Frances Welling: Incendiary

By Frances Welling, translated by Laura Vroomen
27 March 2025 2 min. reading time The Alternative

Eighteen young Flemish and Dutch authors drew inspiration from the collection held by the Mauritshuis in The Hague. They looked at seventeenth-century paintings through the lens of an alternative history which they then brought to life in short but powerful texts.

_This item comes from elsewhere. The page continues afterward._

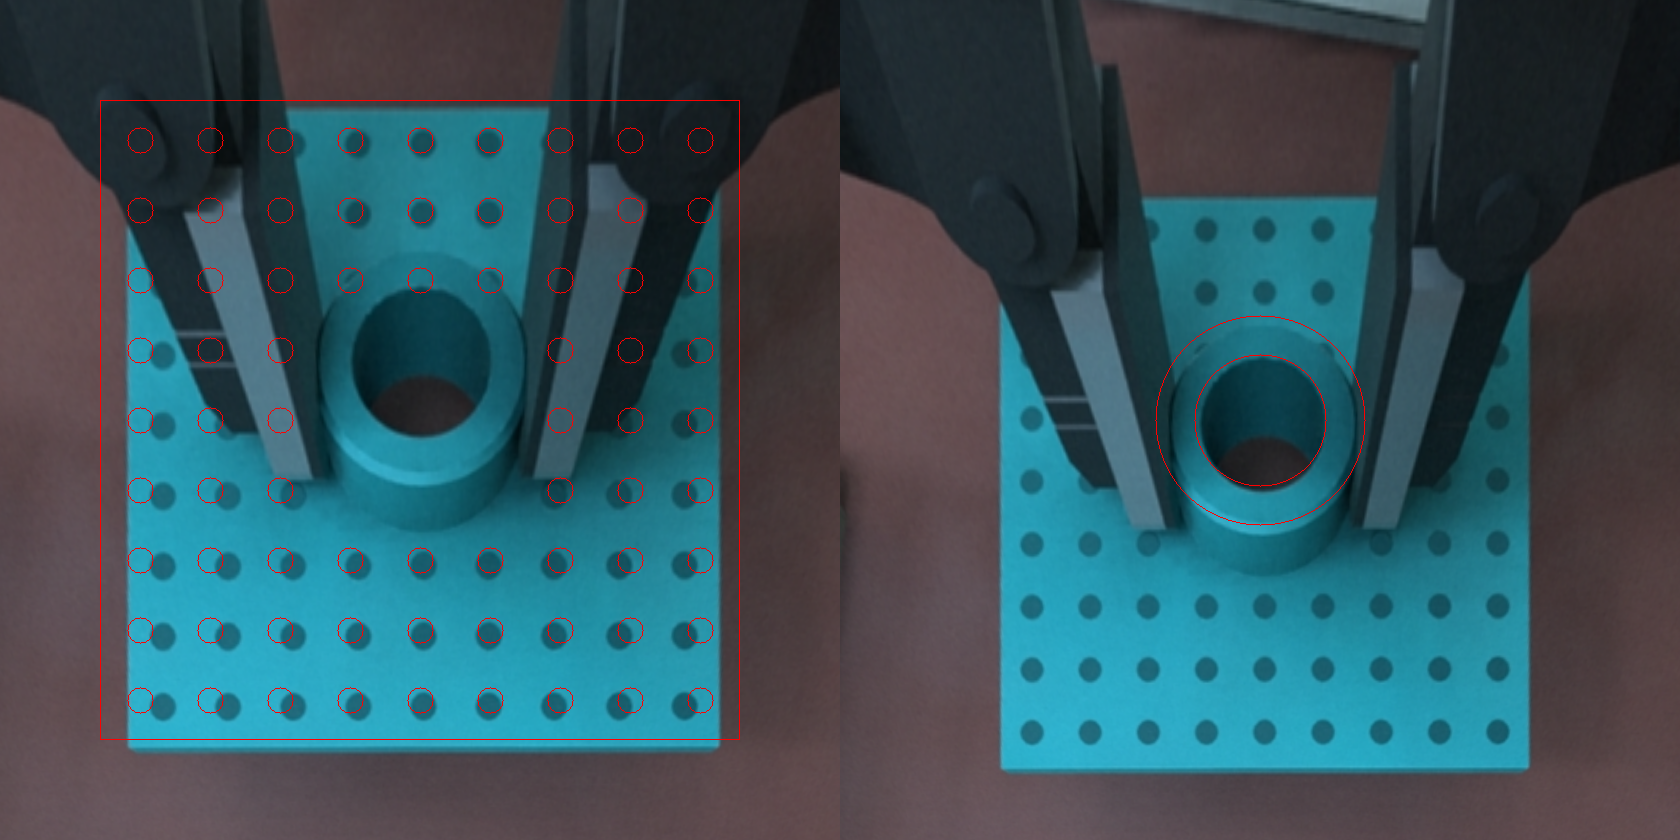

Frances Welling looked at the repainted hand on Peter Paul Rubens’ Old Woman and Boy with Candles, and wrote a poem about family ties. ‘the outline of the first hand a reminder of a fairer distribution’

Incendiary

        it’s a no go, writing about blood
when it hasn’t reached its lowest point
                                            is still pouring down the steps
                                 the dogs are still sniffing the corpses

an organism in motion keeps moving 
until it’s brought to a standstill

               an organism that stagnates will remain stagnant
                                                                  until it’s moved
                                                                   until it’s stirred

                               until it empties
                                until it expires

                                                 it took some doing though
                                    not just the candle the whole torch
       not just the revolution the guerre civile the escape too
           sometimes no external cause can be found for pain
                   it no longer matters you’ve simply had enough

the outline of the first hand a reminder
of a fairer distribution
(no Maecenas was affected by this)
I wanted the hands closer so she could warm herself and thus created her anew 

she died a few days later
the concept of progress had cut the ties
with the Huguenots and the peasants and the priests
and the parents and the parents and the parents
the wake attracted each and everybody
back to the first surname that connected us
it left the whole house buzzing

she’d grown hundreds of years old, maybe
resistance can be as simple as holding on

              brush dust off the forgotten names
                            trace the lines that I know

Frances Welling

Frances Welling studied Cultural Studies, Russian, Slavic Languages and Translation Studies. She was on the editorial board of Perdu and is currently an editor at literary magazine DIG. Her essays, poems and translations have appeared in Hard//Hoofd, Tijdschrift voor Slavische Literatuur and nY.